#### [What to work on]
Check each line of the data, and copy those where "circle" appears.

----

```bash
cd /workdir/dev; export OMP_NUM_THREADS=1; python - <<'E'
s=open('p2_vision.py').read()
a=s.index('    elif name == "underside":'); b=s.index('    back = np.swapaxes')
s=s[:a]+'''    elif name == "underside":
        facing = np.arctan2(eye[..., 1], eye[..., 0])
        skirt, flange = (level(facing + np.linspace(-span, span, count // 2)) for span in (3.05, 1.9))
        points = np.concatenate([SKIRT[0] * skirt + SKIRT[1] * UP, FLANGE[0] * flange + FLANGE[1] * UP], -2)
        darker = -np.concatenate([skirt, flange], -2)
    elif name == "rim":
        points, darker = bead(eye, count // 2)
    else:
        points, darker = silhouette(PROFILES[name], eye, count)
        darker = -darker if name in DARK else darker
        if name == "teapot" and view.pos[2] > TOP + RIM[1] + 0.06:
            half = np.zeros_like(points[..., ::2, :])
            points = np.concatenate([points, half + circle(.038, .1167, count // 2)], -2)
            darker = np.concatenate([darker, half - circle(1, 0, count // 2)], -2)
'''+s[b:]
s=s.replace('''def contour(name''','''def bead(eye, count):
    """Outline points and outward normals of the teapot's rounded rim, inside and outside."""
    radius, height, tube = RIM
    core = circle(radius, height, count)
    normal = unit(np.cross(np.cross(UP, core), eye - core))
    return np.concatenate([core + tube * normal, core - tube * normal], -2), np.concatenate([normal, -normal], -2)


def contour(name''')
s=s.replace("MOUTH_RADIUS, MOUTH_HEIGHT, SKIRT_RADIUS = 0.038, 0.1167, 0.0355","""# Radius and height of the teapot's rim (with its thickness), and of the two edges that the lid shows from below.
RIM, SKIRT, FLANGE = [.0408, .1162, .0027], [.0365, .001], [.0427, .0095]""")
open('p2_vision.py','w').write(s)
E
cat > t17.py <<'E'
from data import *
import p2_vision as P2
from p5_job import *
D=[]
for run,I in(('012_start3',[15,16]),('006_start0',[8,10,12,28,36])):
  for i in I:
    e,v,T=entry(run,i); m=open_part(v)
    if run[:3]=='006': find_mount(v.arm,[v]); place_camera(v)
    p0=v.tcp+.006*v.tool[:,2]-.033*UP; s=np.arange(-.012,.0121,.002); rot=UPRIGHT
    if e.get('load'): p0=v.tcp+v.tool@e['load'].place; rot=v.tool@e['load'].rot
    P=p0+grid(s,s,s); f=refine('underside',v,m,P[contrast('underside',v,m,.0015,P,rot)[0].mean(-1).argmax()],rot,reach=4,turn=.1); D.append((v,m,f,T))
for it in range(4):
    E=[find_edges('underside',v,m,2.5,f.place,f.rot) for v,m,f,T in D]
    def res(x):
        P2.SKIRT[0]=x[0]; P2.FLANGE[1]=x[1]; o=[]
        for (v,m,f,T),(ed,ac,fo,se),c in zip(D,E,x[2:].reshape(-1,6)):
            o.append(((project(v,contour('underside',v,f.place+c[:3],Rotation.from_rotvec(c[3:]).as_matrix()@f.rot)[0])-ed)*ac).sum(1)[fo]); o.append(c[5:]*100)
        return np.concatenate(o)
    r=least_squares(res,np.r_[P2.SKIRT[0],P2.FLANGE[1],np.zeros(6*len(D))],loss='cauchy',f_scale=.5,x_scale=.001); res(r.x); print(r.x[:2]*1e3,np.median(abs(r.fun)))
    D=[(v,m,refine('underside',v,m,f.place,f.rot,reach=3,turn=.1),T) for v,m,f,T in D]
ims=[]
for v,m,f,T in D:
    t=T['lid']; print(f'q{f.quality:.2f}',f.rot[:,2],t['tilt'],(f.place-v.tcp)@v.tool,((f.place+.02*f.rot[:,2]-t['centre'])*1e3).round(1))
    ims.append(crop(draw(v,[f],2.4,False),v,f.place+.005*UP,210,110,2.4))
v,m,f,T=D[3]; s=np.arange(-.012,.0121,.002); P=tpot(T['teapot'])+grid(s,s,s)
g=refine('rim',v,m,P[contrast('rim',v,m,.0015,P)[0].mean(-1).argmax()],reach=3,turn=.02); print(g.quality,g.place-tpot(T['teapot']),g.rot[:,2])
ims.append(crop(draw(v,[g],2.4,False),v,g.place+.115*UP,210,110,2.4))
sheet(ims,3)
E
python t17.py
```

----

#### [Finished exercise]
            points = np.concatenate([points, half + circle(.038, .1167, count // 2)], -2)
            darker = np.concatenate([darker, half - circle(1, 0, count // 2)], -2)
    core = circle(radius, height, count)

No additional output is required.